Risk-Adjusted Performance

0 of 100

 
Weak
 
Strong
Very Weak
Over the last 90 days PostNL NV has generated negative risk-adjusted returns adding no value to investors with long positions. In spite of comparatively stable essential indicators, PostNL NV is not utilizing all of its potentials. The newest stock price uproar, may contribute to short-horizon losses for the private investors.

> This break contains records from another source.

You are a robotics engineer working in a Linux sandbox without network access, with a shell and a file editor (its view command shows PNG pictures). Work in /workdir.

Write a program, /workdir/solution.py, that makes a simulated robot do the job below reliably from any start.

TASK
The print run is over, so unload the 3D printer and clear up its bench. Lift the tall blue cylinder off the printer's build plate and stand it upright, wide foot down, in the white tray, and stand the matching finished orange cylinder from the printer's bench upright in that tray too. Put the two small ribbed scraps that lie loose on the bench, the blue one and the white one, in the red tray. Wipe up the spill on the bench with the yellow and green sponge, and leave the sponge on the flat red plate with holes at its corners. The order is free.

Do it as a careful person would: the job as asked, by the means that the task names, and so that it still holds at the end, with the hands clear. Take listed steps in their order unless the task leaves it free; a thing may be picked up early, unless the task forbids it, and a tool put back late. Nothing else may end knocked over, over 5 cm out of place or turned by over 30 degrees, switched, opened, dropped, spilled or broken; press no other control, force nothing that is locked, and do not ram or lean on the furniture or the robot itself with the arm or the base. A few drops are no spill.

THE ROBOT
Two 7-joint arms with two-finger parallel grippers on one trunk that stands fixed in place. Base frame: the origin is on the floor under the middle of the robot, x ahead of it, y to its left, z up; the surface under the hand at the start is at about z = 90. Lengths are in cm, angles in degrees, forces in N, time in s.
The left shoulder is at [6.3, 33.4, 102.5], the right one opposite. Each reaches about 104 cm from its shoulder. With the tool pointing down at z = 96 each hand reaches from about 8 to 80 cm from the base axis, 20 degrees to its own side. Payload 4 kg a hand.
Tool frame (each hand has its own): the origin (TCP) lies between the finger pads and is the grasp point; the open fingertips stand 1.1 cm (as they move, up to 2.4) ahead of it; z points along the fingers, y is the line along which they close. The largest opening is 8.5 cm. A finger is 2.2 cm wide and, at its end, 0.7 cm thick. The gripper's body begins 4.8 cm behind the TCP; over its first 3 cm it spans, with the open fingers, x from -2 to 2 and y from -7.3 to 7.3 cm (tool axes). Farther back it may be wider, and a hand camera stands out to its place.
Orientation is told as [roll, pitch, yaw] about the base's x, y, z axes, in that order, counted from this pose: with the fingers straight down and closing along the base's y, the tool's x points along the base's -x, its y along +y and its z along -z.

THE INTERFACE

Shell PLC and PostNL NV Volatility Contrast

   Predicted Return Density   
       Returns  

Pair Trading with Shell PLC and PostNL NV

The main advantage of trading using opposite Shell PLC and PostNL NV positions is that it hedges away some unsystematic risk. Because of two separate transactions, even if Shell PLC position performs unexpectedly, PostNL NV can make up some of the losses. Pair trading also minimizes risk from directional movements in the market. For example, if an entire industry or sector drops because of unexpected headlines, the short position in PostNL NV will offset losses from the drop in PostNL NV's long position.
The idea behind Shell PLC and PostNL NV pairs trading is to make the combined position market-neutral, meaning the overall market's direction will not affect its win or loss (or potential downside or upside). This can be achieved by designing a pairs trade with two highly correlated stocks or equities that operate in a similar space or sector, making it possible to obtain profits through simple and relatively low-risk investment.
Check out your portfolio center.
Note that this page's information should be used as a complementary analysis to find the right mix of equity instruments to add to your existing portfolios or create a brand new portfolio. You can also try the Portfolio Anywhere module to track or share privately all of your investments from the convenience of any device.